Cunningham entered the food world with an Instagram account offering free pizza each day to the first person who asked for it. It has since grown to a brick-and-mortar concept. He and Sidoris have long been friends. They said they plan to maintain the bar’s heritage while “enhancing the space” with upgraded lighting and a deep clean.
Sidoris says he’s excited about his first go in the restaurant world.
“To own a bar in Vegas is something to be excited about, but to own a piece of Las Vegas history is something else entirely,” Sidoris said. “My partner Robby and I couldn’t be more motivated to maintain what makes the Hard Hat a staple in the Downtown Vegas community and accentuate its historical value.”

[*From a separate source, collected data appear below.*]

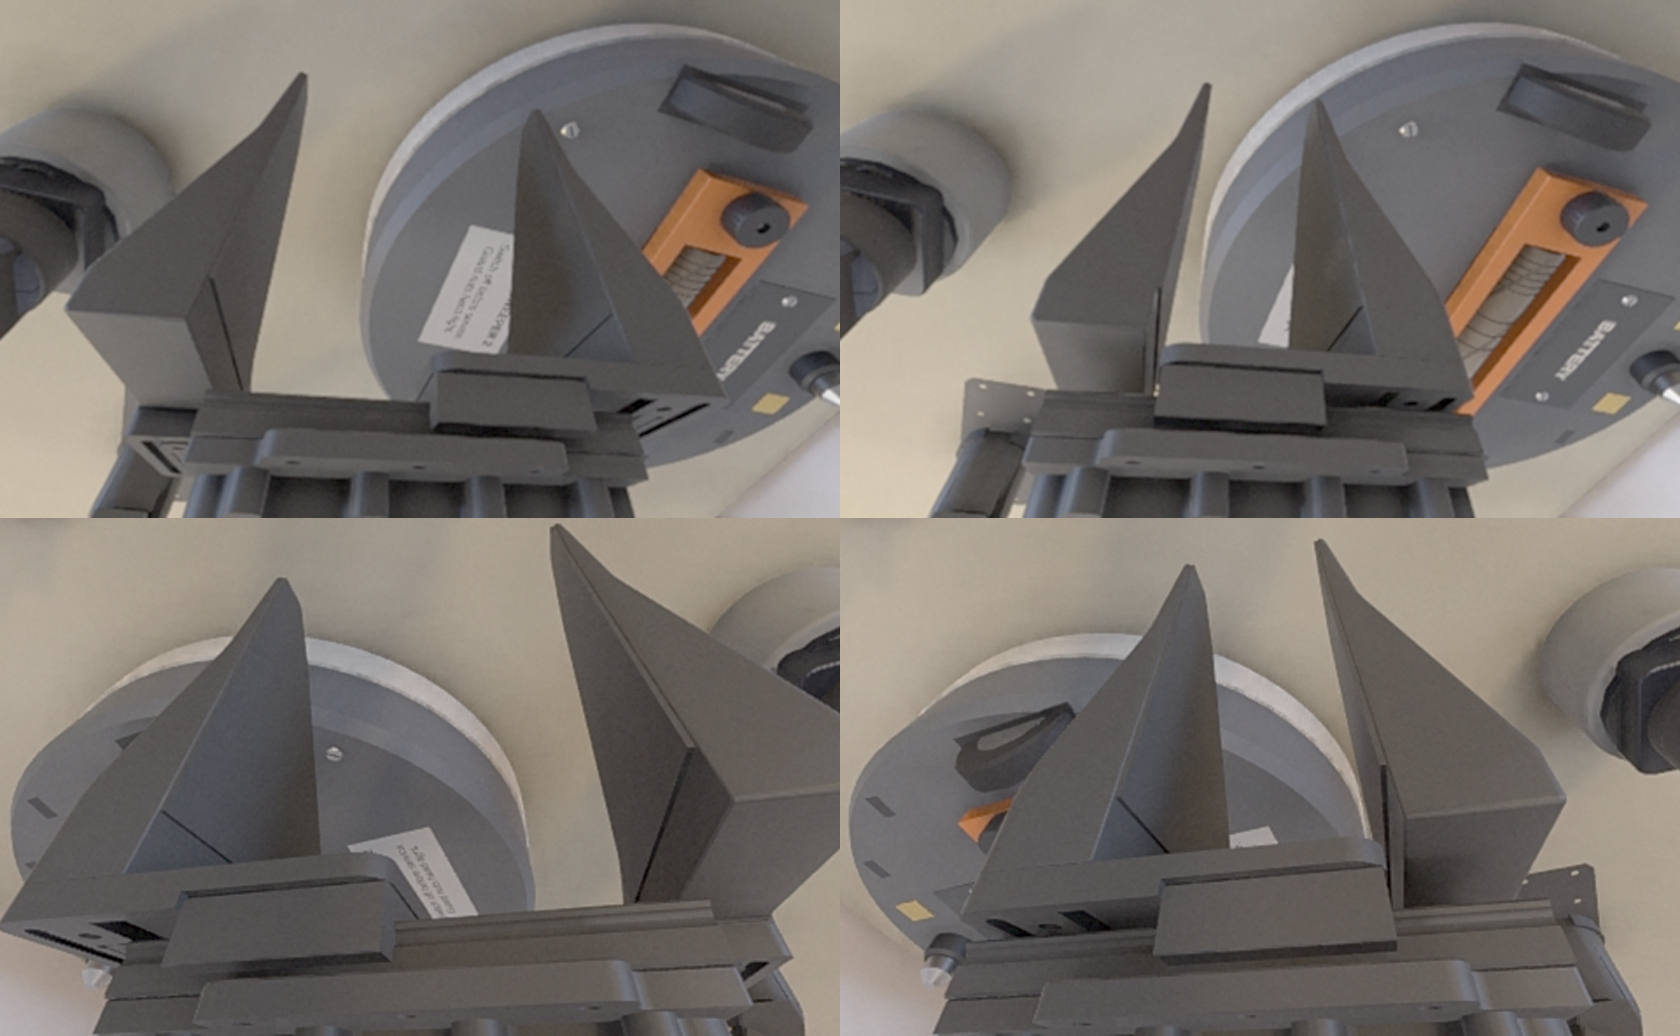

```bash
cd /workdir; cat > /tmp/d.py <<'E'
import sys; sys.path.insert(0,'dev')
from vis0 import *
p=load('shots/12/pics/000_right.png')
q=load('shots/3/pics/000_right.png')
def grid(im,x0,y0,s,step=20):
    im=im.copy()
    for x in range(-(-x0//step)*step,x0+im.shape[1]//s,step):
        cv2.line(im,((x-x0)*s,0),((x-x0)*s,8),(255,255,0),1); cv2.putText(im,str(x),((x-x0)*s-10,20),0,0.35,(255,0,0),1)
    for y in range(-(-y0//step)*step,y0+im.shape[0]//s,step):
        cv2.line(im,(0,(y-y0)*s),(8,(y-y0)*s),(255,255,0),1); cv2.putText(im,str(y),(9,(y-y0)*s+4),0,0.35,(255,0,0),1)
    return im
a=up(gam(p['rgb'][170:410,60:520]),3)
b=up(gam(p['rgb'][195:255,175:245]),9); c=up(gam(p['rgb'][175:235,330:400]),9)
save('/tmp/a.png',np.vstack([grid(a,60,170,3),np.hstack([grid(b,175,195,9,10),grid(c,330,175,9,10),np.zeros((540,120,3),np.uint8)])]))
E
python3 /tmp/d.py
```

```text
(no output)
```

The Hard Hat is about 1,600 square feet with a patio outside. It can seat 97 people and host up to 150 for events.
All beers, except specialty pours, are served in 22-ounce mugs. Apart from the signature Detroit-style pizza, the menu includes $7 warm breads such as Wild Bread, Gorilla Knots and Hot Churros; $7 potato tots in three styles — poutine, Parmigiana and Garlic Parm — and $10 wings with your choice of Salted, Frank’s RedHot, Sriracha, Garlic Parm or Mike’s Hot Honey.
Sidoris also has plans to bring in A-list guest bartenders, tap takeovers from breweries, game nights on Tuesdays, and Karaoke on Wednesdays.
Cunningham said pizza sales are on the rise: He started making 15 pies a day and now is making 50 to 100.
“It’s scaled up quite a bit,” he said.